Lunedì 3 Giugno 2024, ore 17, presso la Sala Conferenze dell’Accademia delle Scienze di Ferrara in via del Gregorio, 13 (Piazza Ariostea) a Ferrara


Sarà consentito seguire l’evento in presenza, fino a esaurimento dei posti disponibili o in collegamento streaming al seguente link: https://youtube.com/live/Swn3Bz6Cuws?feature=share


La seduta è aperta a tutta la cittadinanza interessata all’evento


  • Saluto del Presidente dell’Accademia delle Scienze di Ferrara, Prof. PIER ANDREA BOREA (Professore Onorario dell’Università di Ferrara)
  • Il relatore sarà presentato dal Prof. FILIPPO FRONTERA (Professore Emerito dell’Università di Ferrara, Astrofisico e Commendatore dell’ordine al merito della Repubblica Italiana), la seduta sarà tenuta dal PROF. GIANNI ZAMORANI (Astronomo ordinario at INAF Bologna Astronomical Observatory, Director of the INAF Bologna Astronomical Observatory. Presently: Associate Researcher at INAF-OAS Bologna, Accademico dei Lincei) che svolgerà una relazione sul tema: Il Telescopio Spaziale James Webb: una rivoluzione dal sistema solare alle galassie più lontane.
  • Sarà inoltre conferita, al socio onorario Prof. Gianni Zamorani, la medaglia del Nummus Aureus per i riconoscimenti accademici.

Abstract

Il telescopio spaziale James Webb è stato lanciato il giorno di Natale del 2021. Con il suo specchio di 6 metri di diametro (circa 2,5 volte il diametro del telescopio spaziale Hubble) e con la sua sensibilità in un intervallo di lunghezze d’onda diverso da quello di Hubble (nell’infrarosso invece che nel visibile) il telescopio James Webb sta ottenendo dati rivoluzionari per tutti i campi dell’astronomia, dagli oggetti più vicini, come i pianeti del sistema solare, fino alle galassie più lontane, mai viste prima, quando l’Universo, che oggi ha un’età di 13,7 miliardi di anni, era nella sua infanzia (circa 400 milioni di anni).

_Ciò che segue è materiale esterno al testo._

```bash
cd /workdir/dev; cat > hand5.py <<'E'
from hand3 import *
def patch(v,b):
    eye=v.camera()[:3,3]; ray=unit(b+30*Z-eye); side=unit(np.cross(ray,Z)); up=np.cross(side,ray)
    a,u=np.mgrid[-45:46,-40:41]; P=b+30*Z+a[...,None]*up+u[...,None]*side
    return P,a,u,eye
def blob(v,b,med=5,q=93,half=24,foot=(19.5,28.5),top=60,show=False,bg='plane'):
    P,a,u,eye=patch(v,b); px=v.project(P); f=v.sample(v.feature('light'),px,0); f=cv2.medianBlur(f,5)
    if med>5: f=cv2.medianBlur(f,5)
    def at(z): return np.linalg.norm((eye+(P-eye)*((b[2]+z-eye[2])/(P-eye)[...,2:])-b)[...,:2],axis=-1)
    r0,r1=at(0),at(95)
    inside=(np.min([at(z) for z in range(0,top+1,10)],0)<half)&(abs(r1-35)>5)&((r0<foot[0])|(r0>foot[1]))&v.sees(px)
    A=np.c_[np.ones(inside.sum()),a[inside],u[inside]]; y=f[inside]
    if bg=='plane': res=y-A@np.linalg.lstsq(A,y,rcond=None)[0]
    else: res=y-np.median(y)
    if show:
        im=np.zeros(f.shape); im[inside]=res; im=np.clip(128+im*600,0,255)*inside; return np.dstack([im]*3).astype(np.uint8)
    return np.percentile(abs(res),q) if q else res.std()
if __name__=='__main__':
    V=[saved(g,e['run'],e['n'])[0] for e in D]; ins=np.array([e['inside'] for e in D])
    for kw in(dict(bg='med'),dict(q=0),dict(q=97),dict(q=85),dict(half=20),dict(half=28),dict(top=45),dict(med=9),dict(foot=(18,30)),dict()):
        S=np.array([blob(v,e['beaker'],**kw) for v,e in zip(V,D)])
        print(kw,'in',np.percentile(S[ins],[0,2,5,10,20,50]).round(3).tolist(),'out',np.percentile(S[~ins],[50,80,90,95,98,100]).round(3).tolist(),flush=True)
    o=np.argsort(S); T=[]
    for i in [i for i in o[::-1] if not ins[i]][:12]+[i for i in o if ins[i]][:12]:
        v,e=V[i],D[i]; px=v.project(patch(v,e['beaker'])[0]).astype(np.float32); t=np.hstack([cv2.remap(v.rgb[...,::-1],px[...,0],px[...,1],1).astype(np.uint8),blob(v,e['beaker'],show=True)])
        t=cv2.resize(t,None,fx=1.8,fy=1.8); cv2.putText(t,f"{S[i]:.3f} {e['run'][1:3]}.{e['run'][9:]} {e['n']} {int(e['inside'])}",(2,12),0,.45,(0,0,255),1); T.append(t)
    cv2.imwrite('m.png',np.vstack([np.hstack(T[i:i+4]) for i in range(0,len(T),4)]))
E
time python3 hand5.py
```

In questa conferenza presenterò brevemente qualcuno dei risultati più interessanti ottenuti da James Webb fino ad oggi, mostrando come, in qualche caso, questi dati stiano portando gli astronomi a rivedere in modo significativo idee e modelli che prima del lancio di James Webb sembravano invece ben consolidati.